Российские топонимы, исторические лица и персонажи русской литературы в русской поэзии Нью-Йорка

По материалам публикаций в «Журнальном зале» Владимира Гандельсмана, Андрея Грицмана, Владимира Друка, Бахыта Кенжеева, Ирины Машинской, Григория Стариковского, Александра Стесина и Алексея Цветкова

Лилия Газизова
Лилия Газизова – поэт, переводчик, эссеист. Член международного ПЕН-клуба (ПЭН-Москва) и Союза российских писателей. Окончила Казанский медицинский институт и Московский литературный институт им. А.М. Горького. Шесть лет работала детским врачом, ныне преподает русскую литературу в университете Эрджиэс (Кайсери, Турция). В 2022 году защитила кандидатскую диссертацию по проблемам художественного перевода. Автор семнадцати книг стихов, изданных в России, Европе и США. Лауреат нескольких литературных премий. Публикации в журналах «Новый мир», «Знамя», «Иностранная литература», «Новый журнал», «Интерпоэзия» и др.

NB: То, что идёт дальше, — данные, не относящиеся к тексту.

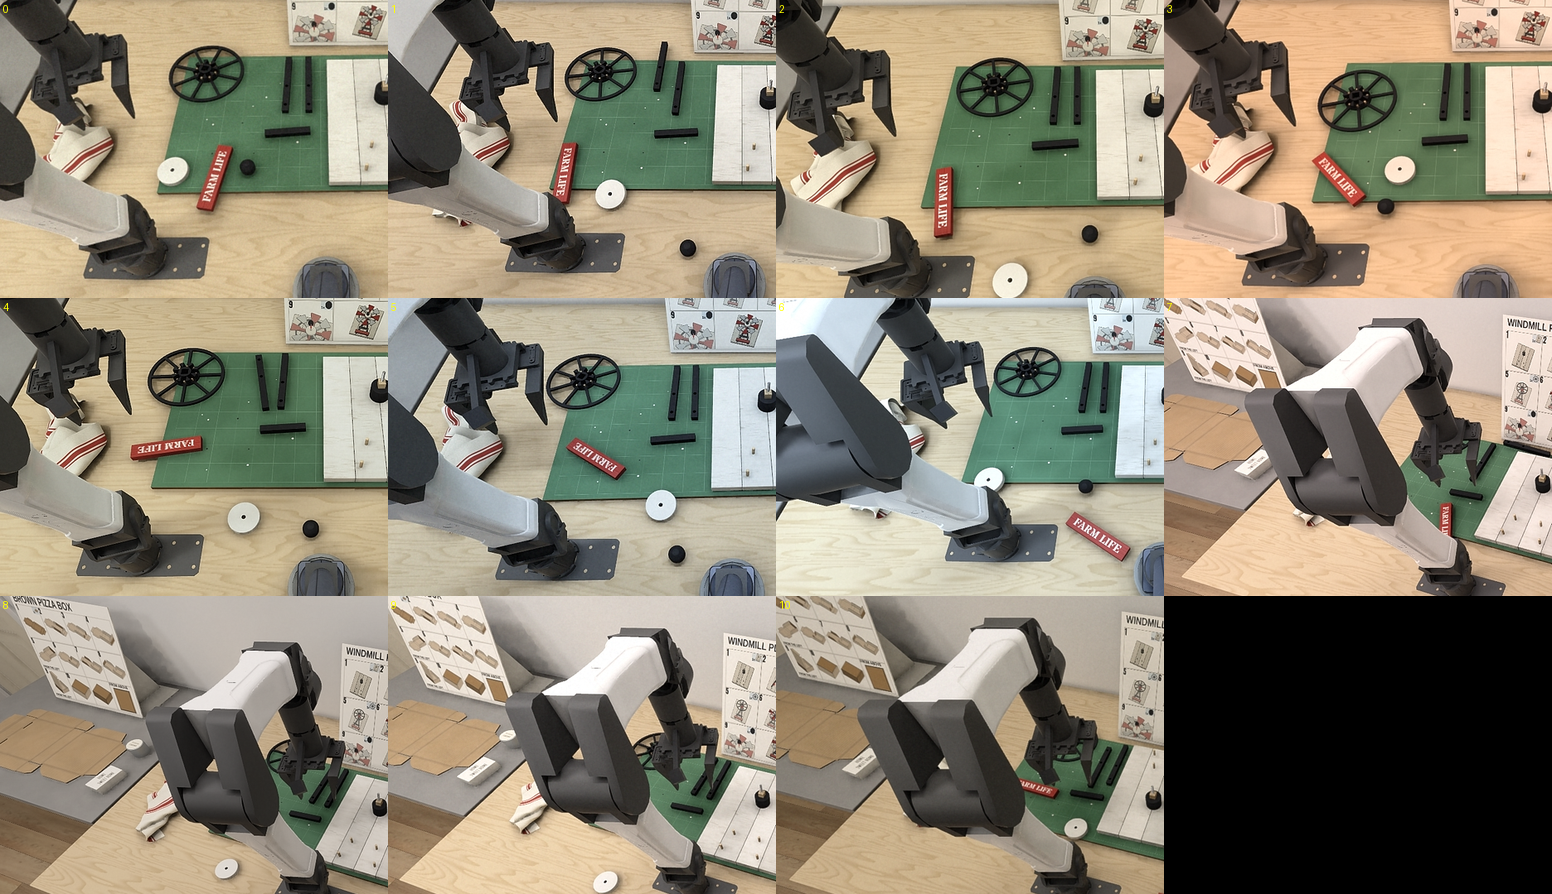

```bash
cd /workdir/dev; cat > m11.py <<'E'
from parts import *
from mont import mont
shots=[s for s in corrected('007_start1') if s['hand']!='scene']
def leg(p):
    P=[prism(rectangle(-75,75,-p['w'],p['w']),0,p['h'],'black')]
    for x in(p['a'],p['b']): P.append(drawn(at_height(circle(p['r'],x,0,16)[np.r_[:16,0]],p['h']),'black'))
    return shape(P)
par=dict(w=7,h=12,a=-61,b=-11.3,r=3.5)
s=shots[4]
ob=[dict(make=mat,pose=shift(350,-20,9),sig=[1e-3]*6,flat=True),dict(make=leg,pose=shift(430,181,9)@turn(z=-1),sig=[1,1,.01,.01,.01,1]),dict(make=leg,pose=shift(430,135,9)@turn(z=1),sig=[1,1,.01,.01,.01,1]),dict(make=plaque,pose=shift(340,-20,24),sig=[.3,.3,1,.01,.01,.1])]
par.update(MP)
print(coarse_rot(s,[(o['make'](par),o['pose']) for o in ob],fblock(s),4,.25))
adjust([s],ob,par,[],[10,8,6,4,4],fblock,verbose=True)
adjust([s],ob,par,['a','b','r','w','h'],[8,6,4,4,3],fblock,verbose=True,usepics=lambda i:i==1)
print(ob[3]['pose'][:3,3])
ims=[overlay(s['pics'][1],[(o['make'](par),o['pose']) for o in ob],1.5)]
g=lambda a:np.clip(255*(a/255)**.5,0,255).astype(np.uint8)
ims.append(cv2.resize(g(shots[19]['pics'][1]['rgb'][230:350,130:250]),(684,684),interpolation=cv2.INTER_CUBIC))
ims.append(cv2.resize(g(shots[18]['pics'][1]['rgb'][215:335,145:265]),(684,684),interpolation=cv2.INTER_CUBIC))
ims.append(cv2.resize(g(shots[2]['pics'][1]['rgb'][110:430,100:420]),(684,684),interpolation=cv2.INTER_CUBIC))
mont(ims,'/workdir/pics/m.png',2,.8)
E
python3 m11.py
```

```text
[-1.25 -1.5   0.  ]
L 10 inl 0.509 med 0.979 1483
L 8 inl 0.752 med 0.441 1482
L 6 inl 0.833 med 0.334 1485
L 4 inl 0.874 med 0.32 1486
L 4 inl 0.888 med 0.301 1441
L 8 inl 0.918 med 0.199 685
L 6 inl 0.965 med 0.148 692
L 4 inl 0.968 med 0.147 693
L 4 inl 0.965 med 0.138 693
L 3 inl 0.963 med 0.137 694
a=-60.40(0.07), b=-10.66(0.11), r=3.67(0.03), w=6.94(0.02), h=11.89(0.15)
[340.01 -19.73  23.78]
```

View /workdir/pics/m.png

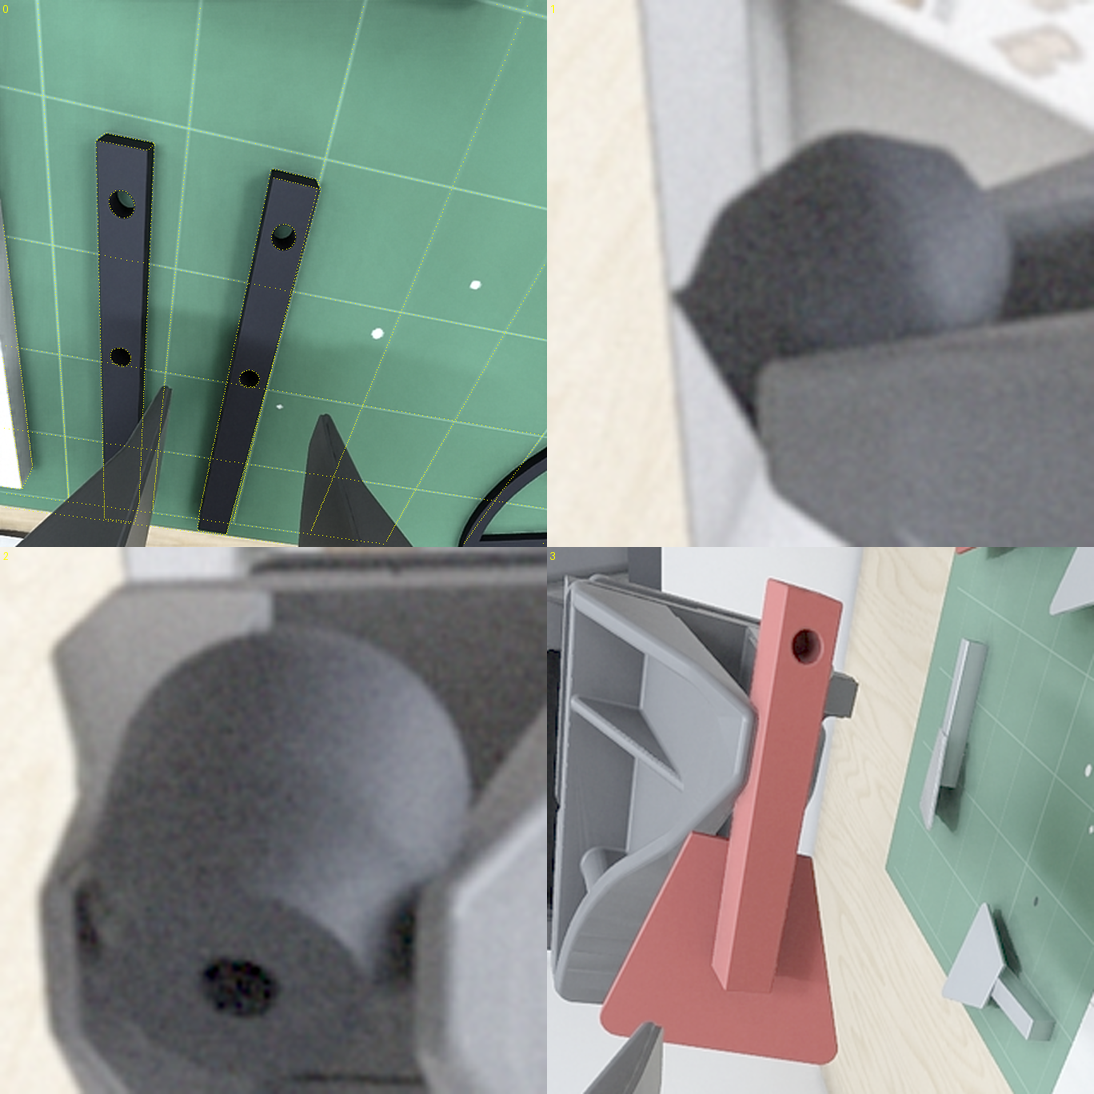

В одном из своих интервью Алексей Цветков заявил: «Когда мы говорим о родине, важно не употреблять заглавной буквы, тогда все становится на свои места» (Интерпоэзия, № 1, 2015). Действительно, в произведениях поэтов Нью-Йорка нет пафоса и придыхания. Россия предстает родными дворами и улицами, вокзалами и аэропортами, знаковыми местами детства и молодости. Более того, некоторые авторы признаются в невозможности произнести это слово (родина), как, например, Ирина Машинская:

ты не будешь ни сниться, ни зваться,
только рельс полоснет лезвие.
Бесполезно отыскивать в святцах
онемевшее имя твое.

                    (Знамя, № 10, 2015)

Исторические личности и персонажи русской литературы то и дело появляются в их стихотворениях. И это больше, чем прием, потому что они становятся героями произведений и несут значительную нагрузку в силу важной и порой неоднозначной роли, которую сыграли в жизни авторов или в российской истории.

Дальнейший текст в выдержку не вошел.